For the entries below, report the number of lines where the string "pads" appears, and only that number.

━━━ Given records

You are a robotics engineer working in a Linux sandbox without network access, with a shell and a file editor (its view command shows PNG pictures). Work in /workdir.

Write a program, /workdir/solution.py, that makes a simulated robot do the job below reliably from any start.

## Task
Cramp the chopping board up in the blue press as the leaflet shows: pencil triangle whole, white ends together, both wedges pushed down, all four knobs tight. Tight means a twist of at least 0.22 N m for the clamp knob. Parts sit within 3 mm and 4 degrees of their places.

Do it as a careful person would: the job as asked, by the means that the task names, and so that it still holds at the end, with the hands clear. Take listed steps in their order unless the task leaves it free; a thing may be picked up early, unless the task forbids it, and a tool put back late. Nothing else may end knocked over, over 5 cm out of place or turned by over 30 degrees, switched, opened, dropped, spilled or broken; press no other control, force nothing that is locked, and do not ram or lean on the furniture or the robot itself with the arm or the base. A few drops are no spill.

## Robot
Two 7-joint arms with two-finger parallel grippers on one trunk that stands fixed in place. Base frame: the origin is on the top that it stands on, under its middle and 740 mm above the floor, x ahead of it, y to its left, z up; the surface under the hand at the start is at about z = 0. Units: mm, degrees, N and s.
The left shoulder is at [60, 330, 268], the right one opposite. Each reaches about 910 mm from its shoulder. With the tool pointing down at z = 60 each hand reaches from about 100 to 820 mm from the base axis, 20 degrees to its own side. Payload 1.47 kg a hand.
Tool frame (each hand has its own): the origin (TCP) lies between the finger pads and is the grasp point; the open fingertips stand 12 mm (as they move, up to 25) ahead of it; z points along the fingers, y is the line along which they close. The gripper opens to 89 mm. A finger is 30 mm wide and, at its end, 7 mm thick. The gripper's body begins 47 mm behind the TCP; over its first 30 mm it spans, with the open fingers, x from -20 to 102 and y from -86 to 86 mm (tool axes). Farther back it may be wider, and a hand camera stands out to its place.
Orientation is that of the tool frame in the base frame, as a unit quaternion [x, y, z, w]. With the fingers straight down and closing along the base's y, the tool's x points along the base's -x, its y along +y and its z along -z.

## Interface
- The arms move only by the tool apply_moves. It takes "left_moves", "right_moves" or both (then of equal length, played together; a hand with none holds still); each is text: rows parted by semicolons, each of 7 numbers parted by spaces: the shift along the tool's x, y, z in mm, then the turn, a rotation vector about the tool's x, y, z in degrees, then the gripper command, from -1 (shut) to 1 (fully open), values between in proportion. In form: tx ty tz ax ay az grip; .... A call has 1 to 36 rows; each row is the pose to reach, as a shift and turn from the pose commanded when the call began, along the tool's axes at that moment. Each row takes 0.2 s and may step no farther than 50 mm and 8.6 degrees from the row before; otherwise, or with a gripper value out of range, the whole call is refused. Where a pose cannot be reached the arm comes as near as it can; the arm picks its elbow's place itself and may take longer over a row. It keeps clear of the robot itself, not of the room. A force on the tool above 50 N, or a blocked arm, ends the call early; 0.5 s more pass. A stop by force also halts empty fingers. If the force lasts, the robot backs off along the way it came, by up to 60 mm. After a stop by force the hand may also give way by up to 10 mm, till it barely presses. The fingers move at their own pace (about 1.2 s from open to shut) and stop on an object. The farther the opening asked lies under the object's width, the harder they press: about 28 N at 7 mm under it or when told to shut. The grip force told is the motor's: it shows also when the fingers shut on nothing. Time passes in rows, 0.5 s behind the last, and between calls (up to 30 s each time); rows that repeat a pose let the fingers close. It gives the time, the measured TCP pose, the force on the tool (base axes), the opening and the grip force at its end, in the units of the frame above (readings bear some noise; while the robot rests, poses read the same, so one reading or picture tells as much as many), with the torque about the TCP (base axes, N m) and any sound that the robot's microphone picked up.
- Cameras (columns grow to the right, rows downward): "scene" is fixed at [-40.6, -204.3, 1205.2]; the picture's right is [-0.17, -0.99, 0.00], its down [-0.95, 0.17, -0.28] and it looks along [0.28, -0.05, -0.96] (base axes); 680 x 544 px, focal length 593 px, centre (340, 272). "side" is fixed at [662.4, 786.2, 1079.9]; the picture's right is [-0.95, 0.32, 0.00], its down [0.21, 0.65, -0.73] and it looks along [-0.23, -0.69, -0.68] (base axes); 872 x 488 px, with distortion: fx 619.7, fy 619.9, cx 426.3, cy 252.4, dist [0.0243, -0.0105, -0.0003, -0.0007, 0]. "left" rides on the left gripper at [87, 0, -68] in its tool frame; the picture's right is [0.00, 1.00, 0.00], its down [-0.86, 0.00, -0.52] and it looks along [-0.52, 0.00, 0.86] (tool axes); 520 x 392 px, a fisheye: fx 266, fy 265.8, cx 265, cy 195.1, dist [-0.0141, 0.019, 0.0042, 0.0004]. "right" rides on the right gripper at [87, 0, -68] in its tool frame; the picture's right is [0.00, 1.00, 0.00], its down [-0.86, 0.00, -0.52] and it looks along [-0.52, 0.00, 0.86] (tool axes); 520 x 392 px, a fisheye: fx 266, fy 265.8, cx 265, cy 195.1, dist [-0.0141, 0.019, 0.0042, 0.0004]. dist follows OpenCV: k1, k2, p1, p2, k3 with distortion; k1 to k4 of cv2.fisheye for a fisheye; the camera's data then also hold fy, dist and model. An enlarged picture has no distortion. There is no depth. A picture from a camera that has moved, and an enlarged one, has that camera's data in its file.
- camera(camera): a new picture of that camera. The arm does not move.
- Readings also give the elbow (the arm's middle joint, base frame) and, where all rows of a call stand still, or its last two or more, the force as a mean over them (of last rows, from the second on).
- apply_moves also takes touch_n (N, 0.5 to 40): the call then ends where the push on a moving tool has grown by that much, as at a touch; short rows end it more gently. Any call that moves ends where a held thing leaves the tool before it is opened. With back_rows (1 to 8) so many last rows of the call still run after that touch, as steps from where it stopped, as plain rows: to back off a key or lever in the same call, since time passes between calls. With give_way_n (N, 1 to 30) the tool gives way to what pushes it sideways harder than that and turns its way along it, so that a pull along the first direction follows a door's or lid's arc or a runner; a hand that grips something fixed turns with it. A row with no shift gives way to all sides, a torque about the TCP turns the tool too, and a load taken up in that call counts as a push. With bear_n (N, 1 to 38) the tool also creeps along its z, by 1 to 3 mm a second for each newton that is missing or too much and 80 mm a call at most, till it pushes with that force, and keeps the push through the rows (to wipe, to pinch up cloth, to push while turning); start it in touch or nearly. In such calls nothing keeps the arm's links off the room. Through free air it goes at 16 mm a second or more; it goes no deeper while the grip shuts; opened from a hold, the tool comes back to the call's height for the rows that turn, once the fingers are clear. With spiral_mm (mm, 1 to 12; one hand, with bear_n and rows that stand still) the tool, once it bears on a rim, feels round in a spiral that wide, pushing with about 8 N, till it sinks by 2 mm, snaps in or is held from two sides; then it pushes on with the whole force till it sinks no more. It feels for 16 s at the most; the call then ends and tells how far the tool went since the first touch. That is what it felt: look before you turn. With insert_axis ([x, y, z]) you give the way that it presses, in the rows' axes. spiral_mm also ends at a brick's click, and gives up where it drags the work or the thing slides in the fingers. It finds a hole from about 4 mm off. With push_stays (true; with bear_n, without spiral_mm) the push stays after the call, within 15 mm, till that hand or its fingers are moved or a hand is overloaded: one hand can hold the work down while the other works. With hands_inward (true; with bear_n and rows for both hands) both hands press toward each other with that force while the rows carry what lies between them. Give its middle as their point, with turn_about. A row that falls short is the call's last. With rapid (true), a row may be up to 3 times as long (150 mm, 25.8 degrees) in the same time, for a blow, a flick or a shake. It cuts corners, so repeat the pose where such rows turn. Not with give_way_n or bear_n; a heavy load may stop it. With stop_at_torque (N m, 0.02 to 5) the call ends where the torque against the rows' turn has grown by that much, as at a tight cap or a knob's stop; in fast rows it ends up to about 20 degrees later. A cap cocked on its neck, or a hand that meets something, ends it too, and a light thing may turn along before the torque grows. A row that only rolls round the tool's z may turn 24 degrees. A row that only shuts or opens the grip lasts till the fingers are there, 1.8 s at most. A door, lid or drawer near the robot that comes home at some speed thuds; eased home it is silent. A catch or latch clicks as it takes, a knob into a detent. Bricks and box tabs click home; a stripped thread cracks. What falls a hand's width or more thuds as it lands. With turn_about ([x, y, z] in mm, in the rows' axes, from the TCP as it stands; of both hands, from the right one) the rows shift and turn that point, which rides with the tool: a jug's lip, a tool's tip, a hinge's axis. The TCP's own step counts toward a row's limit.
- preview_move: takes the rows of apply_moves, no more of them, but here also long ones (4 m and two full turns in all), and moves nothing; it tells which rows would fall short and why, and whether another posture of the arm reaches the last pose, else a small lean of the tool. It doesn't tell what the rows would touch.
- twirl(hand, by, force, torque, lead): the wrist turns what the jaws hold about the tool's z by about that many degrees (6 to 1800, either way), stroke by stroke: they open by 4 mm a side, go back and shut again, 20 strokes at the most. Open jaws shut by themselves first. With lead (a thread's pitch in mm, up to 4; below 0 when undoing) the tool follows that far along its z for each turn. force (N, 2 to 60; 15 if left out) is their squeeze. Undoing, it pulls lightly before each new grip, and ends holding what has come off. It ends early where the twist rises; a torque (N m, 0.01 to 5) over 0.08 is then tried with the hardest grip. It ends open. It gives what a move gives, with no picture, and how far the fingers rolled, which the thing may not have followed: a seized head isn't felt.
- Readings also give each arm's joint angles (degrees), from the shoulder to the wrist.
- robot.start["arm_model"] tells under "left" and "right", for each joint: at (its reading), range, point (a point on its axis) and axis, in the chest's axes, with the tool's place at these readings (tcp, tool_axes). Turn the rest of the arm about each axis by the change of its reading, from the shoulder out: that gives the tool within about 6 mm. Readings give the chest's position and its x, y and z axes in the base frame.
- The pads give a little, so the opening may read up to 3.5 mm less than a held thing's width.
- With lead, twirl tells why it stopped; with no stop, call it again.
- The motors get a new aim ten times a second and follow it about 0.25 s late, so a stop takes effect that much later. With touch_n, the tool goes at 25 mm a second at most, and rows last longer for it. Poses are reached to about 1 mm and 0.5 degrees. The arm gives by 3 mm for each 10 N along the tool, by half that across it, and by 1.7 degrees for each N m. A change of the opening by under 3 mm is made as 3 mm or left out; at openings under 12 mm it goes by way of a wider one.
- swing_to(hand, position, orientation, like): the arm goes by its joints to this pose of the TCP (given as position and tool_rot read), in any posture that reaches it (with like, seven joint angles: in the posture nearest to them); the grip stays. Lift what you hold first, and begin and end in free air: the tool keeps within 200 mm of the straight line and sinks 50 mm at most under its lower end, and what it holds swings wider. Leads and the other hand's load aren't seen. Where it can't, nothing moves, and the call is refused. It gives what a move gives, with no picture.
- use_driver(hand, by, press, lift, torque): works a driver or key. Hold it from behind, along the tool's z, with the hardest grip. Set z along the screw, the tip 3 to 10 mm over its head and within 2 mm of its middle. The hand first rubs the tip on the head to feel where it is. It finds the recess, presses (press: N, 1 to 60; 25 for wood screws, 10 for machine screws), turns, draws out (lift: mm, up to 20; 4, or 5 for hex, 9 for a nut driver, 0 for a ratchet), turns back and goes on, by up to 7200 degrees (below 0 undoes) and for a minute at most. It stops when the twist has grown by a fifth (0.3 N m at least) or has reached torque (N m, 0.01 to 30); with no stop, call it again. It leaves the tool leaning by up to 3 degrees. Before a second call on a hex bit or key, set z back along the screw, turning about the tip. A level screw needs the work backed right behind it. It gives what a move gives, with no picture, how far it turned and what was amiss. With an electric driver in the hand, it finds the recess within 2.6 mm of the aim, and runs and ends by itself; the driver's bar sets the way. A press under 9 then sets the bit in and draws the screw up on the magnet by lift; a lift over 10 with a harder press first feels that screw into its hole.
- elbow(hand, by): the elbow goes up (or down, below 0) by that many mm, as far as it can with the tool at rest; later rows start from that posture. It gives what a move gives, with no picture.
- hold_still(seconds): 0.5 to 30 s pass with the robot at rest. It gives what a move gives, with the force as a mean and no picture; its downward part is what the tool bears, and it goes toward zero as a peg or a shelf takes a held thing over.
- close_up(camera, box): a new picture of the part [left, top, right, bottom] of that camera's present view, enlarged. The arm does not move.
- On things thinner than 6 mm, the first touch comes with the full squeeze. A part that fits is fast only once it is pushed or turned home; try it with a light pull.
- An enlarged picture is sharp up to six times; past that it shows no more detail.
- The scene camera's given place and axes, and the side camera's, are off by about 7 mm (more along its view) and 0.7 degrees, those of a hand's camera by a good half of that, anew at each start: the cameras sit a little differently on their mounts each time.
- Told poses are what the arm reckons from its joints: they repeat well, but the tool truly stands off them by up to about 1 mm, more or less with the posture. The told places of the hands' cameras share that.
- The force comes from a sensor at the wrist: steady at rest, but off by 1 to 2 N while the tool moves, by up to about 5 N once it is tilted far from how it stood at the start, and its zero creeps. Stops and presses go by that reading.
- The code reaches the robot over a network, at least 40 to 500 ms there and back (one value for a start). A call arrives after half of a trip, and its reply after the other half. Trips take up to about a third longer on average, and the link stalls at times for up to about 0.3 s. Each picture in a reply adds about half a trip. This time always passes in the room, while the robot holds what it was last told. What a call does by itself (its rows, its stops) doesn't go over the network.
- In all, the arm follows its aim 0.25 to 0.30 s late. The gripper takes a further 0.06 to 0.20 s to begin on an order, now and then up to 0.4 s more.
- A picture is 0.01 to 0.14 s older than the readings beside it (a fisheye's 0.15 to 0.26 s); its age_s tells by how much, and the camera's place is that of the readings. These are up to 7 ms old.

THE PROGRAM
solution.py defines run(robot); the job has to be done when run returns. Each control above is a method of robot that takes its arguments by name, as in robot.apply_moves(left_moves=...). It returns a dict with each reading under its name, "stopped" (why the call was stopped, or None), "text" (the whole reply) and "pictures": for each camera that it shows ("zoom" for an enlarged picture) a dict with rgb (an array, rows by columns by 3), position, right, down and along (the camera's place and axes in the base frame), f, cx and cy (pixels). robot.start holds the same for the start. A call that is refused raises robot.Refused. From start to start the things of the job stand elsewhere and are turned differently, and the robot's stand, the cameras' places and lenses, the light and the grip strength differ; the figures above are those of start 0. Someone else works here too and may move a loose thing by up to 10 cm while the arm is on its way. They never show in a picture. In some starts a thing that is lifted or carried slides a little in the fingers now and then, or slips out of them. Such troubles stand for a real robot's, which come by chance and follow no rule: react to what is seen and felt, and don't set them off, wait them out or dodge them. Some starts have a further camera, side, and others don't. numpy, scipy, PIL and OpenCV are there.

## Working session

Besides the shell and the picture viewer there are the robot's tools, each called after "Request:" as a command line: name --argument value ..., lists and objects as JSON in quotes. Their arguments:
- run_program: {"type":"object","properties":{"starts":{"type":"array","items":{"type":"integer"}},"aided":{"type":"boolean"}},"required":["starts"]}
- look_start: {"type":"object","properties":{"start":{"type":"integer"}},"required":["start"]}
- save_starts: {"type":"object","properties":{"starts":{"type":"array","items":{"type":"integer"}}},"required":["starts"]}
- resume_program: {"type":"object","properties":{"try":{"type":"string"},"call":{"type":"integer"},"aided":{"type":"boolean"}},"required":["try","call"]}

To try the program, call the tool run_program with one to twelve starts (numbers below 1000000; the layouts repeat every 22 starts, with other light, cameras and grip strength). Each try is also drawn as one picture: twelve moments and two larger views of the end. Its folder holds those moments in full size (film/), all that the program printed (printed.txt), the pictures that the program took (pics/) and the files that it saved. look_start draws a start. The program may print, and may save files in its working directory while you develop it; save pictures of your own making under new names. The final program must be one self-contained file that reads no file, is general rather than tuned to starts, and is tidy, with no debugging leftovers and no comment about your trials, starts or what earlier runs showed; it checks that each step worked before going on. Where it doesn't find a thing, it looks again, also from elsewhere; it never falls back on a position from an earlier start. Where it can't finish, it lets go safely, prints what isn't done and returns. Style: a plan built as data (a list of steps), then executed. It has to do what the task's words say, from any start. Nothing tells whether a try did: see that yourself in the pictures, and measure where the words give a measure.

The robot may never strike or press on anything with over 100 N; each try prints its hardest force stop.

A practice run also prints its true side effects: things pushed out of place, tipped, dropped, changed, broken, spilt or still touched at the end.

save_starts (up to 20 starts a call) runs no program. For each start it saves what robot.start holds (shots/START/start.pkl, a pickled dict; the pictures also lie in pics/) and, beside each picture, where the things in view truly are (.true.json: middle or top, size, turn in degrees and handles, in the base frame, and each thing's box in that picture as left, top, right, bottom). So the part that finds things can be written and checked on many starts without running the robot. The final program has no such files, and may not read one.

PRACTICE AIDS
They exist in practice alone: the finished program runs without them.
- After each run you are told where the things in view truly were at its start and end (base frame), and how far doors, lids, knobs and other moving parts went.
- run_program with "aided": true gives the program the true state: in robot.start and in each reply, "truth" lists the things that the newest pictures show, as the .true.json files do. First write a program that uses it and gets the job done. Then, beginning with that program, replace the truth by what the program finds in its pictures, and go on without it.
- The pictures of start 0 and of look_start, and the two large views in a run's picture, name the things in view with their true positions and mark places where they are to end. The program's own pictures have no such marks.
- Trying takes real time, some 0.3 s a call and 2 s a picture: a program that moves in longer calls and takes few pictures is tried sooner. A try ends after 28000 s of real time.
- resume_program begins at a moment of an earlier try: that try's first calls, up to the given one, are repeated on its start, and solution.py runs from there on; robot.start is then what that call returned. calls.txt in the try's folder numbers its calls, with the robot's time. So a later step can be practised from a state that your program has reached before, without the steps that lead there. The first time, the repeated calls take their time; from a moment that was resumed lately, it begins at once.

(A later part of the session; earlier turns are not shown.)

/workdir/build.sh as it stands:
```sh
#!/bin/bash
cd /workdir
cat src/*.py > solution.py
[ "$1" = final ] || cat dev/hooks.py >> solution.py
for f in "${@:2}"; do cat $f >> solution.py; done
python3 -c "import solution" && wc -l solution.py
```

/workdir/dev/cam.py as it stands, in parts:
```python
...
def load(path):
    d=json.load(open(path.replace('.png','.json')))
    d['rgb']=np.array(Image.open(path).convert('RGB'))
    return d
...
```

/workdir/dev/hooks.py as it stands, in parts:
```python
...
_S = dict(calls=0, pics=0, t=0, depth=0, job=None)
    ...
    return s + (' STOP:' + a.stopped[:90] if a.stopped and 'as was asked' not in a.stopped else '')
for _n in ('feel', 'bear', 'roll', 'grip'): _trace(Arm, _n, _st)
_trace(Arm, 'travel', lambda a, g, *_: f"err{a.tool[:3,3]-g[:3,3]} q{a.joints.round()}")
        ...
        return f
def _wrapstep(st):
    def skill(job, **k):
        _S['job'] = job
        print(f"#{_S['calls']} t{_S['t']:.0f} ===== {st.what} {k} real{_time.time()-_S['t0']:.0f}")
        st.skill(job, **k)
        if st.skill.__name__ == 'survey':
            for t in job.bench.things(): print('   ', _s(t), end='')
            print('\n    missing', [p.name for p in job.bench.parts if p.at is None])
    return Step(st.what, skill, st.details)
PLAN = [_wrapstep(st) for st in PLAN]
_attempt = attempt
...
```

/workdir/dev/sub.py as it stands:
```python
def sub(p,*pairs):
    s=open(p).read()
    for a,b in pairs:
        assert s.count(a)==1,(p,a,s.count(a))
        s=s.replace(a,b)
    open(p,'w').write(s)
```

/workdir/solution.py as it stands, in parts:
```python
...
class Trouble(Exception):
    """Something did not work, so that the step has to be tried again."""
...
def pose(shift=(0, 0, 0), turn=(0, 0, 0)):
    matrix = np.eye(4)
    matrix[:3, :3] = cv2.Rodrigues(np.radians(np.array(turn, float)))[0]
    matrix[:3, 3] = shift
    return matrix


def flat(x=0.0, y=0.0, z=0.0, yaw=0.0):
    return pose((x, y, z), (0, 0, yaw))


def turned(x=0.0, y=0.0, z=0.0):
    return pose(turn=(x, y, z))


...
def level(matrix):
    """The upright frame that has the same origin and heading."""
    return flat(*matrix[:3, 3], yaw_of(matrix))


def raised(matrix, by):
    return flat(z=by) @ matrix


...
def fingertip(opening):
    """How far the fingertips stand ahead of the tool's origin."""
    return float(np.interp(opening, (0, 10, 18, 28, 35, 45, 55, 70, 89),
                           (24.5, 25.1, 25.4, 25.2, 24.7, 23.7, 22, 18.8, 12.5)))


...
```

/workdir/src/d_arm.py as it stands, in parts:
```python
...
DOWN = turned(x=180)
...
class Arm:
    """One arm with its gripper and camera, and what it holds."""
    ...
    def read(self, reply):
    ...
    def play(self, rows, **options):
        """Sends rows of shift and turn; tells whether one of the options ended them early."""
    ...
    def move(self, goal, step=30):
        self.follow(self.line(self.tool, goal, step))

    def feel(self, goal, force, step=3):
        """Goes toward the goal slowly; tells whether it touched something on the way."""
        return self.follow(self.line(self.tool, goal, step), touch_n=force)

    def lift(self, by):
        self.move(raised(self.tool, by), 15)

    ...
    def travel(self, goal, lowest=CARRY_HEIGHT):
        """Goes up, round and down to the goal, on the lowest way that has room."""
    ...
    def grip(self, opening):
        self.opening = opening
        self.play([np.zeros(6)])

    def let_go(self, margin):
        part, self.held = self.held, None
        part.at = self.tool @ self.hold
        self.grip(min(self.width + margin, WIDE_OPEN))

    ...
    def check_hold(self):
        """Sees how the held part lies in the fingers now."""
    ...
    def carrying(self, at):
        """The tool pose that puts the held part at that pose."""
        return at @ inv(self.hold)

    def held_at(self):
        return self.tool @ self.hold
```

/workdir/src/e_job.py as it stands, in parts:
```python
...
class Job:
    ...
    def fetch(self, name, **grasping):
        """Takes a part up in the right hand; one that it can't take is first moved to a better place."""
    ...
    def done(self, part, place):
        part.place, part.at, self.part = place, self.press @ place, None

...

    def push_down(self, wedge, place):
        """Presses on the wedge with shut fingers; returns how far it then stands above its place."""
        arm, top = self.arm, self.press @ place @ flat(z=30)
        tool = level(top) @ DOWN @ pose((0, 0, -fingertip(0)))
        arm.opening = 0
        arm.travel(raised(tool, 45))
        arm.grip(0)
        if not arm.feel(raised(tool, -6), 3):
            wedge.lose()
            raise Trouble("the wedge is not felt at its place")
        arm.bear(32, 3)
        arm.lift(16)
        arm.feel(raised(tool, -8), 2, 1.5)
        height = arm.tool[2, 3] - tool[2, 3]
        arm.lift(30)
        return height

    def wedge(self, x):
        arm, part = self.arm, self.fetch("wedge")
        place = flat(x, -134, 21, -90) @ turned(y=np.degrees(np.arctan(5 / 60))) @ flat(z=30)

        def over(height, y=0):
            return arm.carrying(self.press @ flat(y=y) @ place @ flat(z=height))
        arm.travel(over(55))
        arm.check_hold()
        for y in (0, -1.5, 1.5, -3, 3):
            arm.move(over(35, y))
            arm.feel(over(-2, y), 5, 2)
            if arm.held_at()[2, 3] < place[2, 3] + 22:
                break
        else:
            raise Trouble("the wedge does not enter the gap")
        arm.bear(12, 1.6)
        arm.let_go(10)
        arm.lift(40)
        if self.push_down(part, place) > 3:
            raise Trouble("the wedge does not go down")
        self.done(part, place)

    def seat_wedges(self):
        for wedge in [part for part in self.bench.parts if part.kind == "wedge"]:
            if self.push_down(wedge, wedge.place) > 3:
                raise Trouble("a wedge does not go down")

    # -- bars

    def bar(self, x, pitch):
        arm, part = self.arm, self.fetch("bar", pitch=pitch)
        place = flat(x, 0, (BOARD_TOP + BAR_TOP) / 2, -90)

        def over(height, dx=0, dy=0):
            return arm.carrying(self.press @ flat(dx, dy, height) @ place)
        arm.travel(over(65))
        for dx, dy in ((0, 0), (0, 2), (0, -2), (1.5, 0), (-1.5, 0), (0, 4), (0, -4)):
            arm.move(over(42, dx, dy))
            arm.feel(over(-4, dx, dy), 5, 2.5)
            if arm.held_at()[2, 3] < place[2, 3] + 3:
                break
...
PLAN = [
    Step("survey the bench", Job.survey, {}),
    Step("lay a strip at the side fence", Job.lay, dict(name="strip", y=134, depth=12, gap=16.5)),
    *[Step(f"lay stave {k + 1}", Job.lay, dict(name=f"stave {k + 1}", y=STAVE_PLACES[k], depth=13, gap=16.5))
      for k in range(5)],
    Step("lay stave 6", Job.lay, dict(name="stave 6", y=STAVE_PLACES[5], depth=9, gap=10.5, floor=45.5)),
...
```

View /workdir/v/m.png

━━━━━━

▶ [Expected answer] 2